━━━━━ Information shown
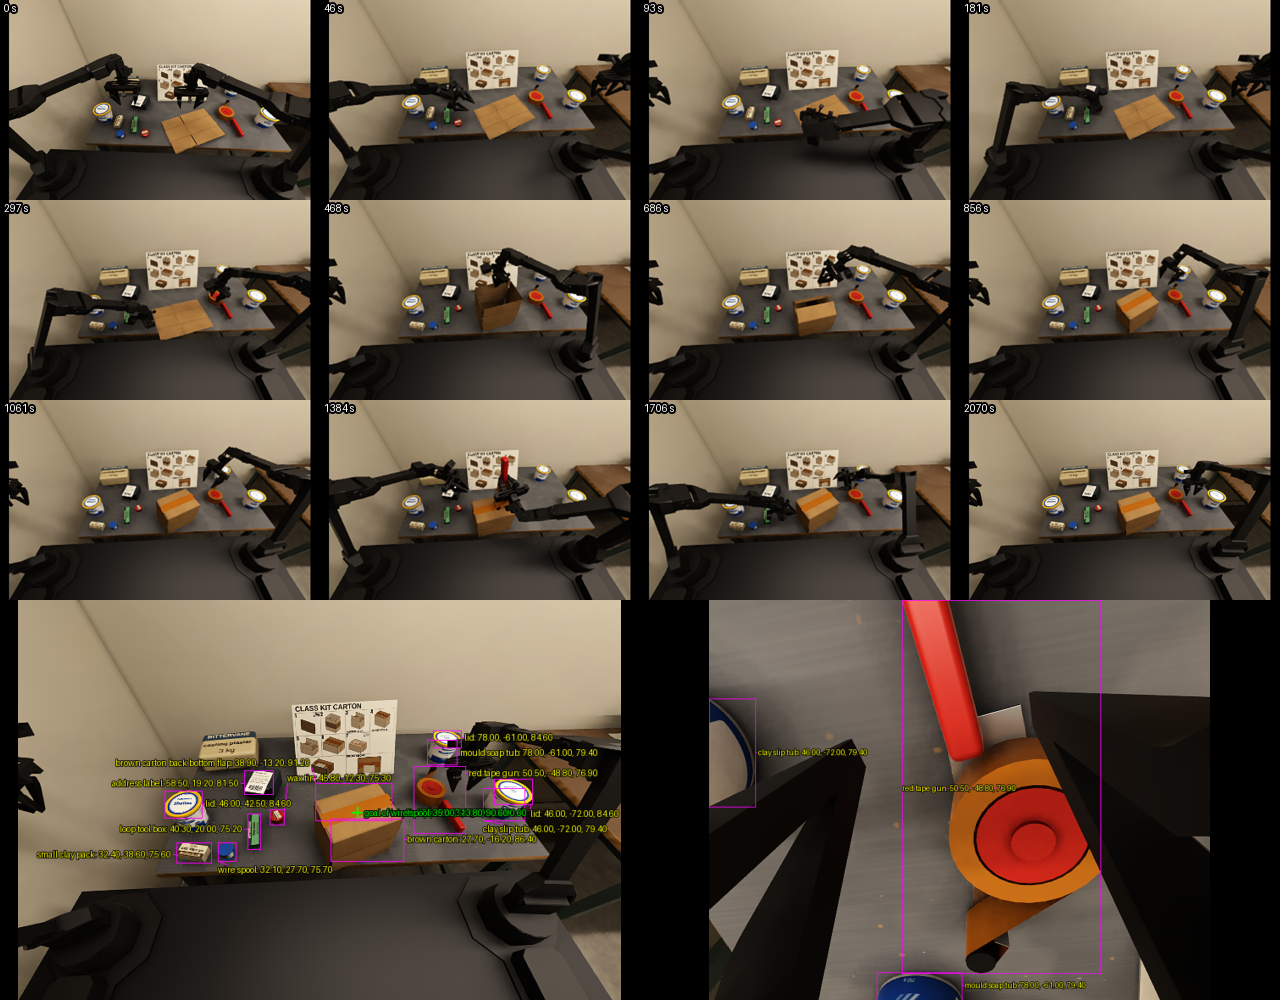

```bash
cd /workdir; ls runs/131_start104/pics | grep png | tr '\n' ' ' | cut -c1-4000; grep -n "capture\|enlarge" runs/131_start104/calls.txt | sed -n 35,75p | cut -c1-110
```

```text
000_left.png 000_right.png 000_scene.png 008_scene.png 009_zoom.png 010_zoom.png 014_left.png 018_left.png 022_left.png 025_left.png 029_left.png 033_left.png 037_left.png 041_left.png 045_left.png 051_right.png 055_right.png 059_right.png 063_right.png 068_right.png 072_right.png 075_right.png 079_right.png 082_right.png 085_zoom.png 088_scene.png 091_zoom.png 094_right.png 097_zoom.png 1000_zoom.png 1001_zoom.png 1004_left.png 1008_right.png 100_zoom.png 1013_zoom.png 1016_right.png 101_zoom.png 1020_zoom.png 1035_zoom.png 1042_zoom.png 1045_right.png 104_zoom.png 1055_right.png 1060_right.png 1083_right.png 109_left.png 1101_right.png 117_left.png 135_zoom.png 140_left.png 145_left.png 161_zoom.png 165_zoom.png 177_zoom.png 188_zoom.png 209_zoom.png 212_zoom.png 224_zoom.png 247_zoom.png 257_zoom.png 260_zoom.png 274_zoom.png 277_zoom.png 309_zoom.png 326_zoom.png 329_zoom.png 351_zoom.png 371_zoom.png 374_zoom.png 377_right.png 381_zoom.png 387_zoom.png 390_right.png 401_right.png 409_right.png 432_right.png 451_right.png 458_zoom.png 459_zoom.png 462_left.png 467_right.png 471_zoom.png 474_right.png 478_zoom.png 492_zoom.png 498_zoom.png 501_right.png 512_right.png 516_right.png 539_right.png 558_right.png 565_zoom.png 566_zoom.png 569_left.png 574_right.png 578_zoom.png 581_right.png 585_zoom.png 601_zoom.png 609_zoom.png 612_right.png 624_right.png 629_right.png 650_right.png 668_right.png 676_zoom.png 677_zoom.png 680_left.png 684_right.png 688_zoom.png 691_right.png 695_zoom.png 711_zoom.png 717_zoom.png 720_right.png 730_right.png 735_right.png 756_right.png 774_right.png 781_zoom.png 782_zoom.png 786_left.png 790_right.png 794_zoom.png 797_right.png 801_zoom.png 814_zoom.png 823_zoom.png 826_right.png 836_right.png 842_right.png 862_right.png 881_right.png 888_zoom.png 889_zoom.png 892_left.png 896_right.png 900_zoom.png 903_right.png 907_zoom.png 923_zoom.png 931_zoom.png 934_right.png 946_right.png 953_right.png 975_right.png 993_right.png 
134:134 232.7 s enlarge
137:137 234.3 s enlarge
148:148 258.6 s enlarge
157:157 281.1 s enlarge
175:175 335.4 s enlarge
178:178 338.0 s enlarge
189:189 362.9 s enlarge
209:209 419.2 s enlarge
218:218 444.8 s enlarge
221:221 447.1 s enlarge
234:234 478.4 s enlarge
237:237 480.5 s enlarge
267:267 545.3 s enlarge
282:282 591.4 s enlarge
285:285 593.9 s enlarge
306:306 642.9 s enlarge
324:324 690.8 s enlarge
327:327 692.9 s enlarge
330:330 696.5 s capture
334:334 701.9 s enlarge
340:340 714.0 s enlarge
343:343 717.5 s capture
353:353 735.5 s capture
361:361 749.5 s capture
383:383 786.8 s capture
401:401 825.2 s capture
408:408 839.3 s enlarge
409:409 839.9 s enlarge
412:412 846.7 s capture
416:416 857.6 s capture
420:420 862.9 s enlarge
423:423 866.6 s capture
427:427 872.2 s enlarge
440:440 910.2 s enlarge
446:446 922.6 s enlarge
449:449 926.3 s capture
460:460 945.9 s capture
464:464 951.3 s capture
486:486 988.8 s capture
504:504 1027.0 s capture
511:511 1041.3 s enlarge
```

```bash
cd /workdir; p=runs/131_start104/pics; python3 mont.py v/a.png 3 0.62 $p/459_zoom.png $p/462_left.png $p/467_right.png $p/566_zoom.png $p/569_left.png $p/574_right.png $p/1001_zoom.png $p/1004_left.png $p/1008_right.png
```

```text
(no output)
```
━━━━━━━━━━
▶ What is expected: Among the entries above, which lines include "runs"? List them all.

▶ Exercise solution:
cd /workdir; ls runs/131_start104/pics | grep png | tr '\n' ' ' | cut -c1-4000; grep -n "capture\|enlarge" runs/131_start104/calls.txt | sed -n 35,75p | cut -c1-110
cd /workdir; p=runs/131_start104/pics; python3 mont.py v/a.png 3 0.62 $p/459_zoom.png $p/462_left.png $p/467_right.png $p/566_zoom.png $p/569_left.png $p/574_right.png $p/1001_zoom.png $p/1004_left.png $p/1008_right.png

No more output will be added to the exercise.